Entre o ordinário e o extraordinário

01/08/2016

Por Arthur Nestrovski

2570413296_824b44581a

Ilustração: DangerPup

O livro se chama Histórias naturais, mas a epígrafe (de Heráclito) avisa logo: “A natureza ama esconder-se”. Ou seja, de naturais essas histórias não têm nada, muito embora num senso profundo seja mesmo sobre essa contradição que se equilibram, entre o ordinário e o extraordinário. E assim como o título esconde potências sob um rótulo aparentemente neutro, também os personagens, variadamente modestos, sem aparentes pretensões, revelam aos poucos camadas de experiência gloriosa ou trágica, tudo sob o controle de uma prosa, ela mesma, controlada e modesta.

Com o mesmo sentido de ordem e uma calma geométrica, quase como um tratado de história natural, o livro se divide em duas partes. A primeira (“Livro I: Coleção de Papéis”, fazendo trocadilho bilíngue com papers científicos) traz seis contos; a segunda (“Livro II: Histórias Naturais”) se divide em cinco seções, cada qual com cinco textos curtos. São todos “ficções”, como define o próprio autor na capa. No total, então, seis partes: um primeiro Livro (dividido em seis) e um segundo dividido em cinco, cada um subdividido em cinco também.

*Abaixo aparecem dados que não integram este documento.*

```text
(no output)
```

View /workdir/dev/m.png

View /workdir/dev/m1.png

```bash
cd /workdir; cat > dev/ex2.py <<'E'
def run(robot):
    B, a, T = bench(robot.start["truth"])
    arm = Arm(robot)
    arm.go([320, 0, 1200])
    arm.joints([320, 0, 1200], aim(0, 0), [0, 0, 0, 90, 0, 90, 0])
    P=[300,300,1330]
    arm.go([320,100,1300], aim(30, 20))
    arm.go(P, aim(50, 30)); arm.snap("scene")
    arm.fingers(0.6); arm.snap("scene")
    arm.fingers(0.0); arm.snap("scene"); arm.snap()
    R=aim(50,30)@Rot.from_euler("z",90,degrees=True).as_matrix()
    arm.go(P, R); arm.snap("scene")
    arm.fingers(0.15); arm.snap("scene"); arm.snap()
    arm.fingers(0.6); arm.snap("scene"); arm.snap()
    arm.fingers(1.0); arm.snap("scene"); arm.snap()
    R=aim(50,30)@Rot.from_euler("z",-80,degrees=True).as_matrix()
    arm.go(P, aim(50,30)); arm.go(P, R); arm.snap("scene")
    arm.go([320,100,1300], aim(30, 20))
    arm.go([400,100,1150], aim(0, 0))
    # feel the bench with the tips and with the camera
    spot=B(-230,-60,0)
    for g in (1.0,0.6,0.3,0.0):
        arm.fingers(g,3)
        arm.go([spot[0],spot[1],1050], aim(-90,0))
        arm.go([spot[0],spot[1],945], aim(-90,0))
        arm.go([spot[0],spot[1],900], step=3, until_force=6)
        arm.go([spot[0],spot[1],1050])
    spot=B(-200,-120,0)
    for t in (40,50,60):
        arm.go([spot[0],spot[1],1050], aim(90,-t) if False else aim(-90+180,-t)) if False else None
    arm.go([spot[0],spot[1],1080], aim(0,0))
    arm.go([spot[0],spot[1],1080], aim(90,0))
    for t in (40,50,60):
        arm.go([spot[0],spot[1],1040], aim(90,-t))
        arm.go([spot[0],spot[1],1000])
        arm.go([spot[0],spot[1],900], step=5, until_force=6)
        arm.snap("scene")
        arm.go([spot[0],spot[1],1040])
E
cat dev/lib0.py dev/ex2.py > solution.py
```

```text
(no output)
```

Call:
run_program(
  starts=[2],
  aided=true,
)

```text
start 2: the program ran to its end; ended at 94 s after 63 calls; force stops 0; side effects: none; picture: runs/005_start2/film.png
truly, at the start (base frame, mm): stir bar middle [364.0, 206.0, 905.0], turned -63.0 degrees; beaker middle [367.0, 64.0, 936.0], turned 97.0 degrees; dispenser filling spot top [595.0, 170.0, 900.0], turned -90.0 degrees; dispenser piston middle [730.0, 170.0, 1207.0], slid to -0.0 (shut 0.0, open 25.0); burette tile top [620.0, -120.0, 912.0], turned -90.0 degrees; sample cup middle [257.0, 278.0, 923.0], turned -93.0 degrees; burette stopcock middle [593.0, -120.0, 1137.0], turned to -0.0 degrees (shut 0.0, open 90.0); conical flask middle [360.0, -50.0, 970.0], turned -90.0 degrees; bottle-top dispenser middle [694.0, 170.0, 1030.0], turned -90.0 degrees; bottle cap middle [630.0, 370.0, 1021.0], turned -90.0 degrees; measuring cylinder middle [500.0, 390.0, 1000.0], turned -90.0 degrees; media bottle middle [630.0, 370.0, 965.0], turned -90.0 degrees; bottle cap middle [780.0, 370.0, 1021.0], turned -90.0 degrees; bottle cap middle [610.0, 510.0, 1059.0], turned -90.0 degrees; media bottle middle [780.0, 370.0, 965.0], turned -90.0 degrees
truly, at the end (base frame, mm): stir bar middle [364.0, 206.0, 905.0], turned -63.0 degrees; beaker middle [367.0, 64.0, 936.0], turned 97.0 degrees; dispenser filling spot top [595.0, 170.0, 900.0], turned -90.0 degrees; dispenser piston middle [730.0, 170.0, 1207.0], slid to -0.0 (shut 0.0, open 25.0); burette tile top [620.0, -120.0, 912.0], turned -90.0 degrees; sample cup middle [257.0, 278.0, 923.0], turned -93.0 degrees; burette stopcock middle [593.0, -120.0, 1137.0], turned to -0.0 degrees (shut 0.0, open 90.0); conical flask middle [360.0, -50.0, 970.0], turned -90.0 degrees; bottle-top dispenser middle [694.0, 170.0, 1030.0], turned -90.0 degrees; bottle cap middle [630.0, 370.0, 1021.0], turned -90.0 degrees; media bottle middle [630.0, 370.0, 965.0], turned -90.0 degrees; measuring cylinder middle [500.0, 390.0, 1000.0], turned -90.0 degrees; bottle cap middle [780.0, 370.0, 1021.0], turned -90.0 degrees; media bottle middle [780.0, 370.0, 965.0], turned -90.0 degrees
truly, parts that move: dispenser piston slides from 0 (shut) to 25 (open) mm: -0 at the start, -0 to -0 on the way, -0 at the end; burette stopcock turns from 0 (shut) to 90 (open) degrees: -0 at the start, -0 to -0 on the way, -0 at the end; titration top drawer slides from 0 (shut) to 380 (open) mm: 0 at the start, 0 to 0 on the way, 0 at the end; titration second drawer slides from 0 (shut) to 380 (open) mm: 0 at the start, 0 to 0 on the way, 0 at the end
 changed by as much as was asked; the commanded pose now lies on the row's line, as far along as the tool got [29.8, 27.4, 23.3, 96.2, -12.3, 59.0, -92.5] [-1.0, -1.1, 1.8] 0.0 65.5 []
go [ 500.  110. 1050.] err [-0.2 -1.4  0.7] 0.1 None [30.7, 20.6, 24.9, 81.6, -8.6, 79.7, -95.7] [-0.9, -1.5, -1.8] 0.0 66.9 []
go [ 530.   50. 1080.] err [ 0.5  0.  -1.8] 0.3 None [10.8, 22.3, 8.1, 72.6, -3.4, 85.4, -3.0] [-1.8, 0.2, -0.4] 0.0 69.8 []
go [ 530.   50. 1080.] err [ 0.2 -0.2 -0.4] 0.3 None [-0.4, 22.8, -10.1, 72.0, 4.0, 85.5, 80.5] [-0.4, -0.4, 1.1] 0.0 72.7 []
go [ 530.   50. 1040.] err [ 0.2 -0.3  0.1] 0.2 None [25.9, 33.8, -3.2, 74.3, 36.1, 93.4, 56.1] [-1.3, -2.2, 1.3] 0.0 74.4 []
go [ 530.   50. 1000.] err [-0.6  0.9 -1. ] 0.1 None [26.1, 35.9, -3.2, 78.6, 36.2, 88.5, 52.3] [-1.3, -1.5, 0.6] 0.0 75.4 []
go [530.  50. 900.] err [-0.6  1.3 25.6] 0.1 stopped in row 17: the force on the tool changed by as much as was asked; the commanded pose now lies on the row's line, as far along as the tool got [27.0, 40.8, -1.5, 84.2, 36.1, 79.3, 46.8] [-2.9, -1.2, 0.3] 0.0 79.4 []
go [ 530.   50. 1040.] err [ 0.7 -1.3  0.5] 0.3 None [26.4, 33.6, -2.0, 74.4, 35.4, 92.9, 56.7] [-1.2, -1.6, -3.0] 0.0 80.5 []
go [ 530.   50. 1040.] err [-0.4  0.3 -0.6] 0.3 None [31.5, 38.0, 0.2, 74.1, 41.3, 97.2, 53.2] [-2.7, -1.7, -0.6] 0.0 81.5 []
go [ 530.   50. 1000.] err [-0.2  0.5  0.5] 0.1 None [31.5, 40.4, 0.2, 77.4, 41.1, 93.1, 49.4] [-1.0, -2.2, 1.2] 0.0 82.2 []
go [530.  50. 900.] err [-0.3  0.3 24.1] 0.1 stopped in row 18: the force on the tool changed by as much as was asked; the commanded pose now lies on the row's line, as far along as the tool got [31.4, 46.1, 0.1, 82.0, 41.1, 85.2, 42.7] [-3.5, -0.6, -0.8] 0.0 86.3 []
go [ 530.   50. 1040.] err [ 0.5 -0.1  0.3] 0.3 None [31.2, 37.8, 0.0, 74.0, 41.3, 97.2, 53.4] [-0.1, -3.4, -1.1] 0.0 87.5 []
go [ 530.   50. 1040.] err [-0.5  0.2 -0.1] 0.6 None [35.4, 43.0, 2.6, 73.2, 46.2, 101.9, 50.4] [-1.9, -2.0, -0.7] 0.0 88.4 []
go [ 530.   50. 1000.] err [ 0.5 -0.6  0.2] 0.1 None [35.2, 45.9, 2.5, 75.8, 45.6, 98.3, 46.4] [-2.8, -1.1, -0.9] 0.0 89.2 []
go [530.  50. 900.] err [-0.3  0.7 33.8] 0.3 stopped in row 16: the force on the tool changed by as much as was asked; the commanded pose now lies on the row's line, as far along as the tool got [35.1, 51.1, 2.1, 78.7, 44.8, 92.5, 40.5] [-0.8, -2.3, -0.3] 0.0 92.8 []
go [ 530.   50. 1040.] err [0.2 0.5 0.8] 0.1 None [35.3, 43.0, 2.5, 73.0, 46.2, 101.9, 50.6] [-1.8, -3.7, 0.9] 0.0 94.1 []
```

Ninguém deixou de notar, em resenhas já publicadas, as luzes de Borges e Calvino, que colorem os textos de alusões. Mas a voz do autor, aqui, tem acento próprio, forte o bastante para resistir às companhias que ele mesmo convidou. Forte o bastante, na verdade, para entrar no acervo mais íntimo de cada leitor, lado a lado com esses e outros nomes de tamanha envergadura. É uma voz serena, como só poderia ser para alguém tão cuidadoso e maduro no trato do mundo; mas doídamente serena, como não poderia não ser, para quem se abre com tanto afeto à experiência dos outros. Desse ponto de vista, aliás, o controle formal ganha outro sentido. Menos como Borges e Calvino -- se quiserem, mais como Nabokov —, a superfície regrada da prosa vira um veículo para transmitir, justamente, aquilo que é sofrido demais para ser tratado de outro modo.

Vistas assim, as histórias mais longas, como a antológica novela do dublê de datilógrafo, que abre o livro, a do velho ator em fim de carreira (publicada numa Piauí de alguns meses atrás), a do mapa de Gêngis Khan, ou a da busca do desaparecido na ditadura não são tão diferentes das 25 ficções curtas, umas mais, outras menos memoráveis, mas que vão todas do tudo ao nada, ou vice-versa, numa página. Em especial, a quarta seção, “Dos Demônios” parece ecoar, como música de câmara, as texturas mais sinfônicas do “Livro I”. E o último texto de todos consegue, afinal, com exemplar discrição, consagrar um amor entretramado em livros, modesta gloriosa esperança nesse vale de lágrimas.

O que nos leva de volta ao começo, àquele conto longo, ou novela, sobre o dublê de datilógrafo, em filmes sobre escritores, que afinal se torce sobre o próprio autor escrevendo essa história, num fictício filme narrado em prosa. O livro mereceria comentário muito maior, mas aqui basta dizer que esse texto, por si, faz de Marcílio França Castro um dos melhores autores da literatura brasileira do nosso tempo. Ninguém pode prever o passado, diria algum personagem dele, muito menos o futuro, mas há boas razões para imaginar que esse conto há de ser lido enquanto houver livros, leitores, literatura: um clássico.

* * * * *

Arthur Nestrovski é Diretor Artístico da Osesp (Orquestra Sinfônica do Estado de São Paulo). Violonista e compositor, também escreveu vários livros para crianças, entre eles Histórias de avô e avó, O livro da música, Viagens para lugares que eu nunca fui e Agora eu era (todos publicados pela Companhia das Letrinhas).